First Sergeant's Corner: Trust

  • Published
  • By MSgt Matthew Adelman, First Sergeant, AF Life Cycle Management Center
Having trust in an organization is one of the most foundational principles that can help people feel connected to each other and the mission. Trust plays an enormous part in positively shaping the organization’s culture.  According to a Harvard Business Review study, high-trust organizations experience less stress, have more energy, are more productive, experience fewer absences, cultivate engaged subordinates, and lead people to be more satisfied with their lives in general.  So, how do you cultivate trust?
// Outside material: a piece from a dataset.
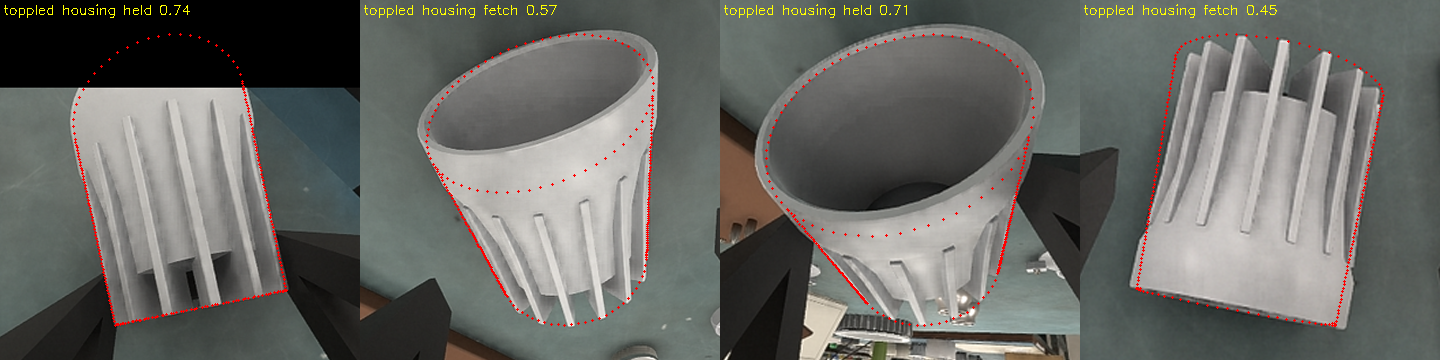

Leaders build trust through applying transparency, authenticity, credibility, and reliability.
 
Transparency is essential to communicating the organization’s goals and intentions.  It forces leaders to be open and candid with their subordinates and ensures employees are armed with as many resources as possible.  This is key to leveraging the very best in people and processes.  Leaders should offer regular and candid feedback that seeks to refine skills and set standards while being constructive and informative.  However, leaders should be attentive and willing to accept feedback in return. Seeking feedback on how to better train, equip, and organize their force forms long lasting, high performing teams.
 
Authenticity starts with being aware of yourself. Knowing your own values is essential to valuing and honing qualities in others and the organization. This principle can be cultivated by developing a high level of emotional intelligence. A foundational aspect of authenticity is having a true desire to know and help your subordinates do well leading to organizational and personal successes.  Another important aspect of this is showing vulnerability by owning your mistakes, admitting when you are wrong, and using lessons learned in the past to show your own humanity, especially when employees tend to put leaders on pedestals.
 
Reliability and credibility mean that you are consistent and follow-through with your commitments. Your actions align with your values and those of your organization and naturally forges paths to success.  It also means making well-informed, timely decisions. When leaders change positions or even their core values, it confuses subordinates and causes the organization to lose its identity. Paralysis by analysis is a real threat to reliability and credibility alike.  Leaders are not expected to know everything.  When they are not the experts, they should appoint and rely on those who are to make decisions.  Additionally, leaders must demonstrate integrity and fairness, especially when it comes to offering opportunities to lead teams and advance within the organization. A final component of reliability is accountability in yourself and your subordinates against well-defined standards.
 
Trust is a highly dynamic principle, often subjective to our personal biases and perspectives.  It is difficult to gain and even more difficult to regain after it is lost. However, applying these principles can go a long way in building an organization that cultivates trust at its core allowing employees to be truly connected to each other and the mission.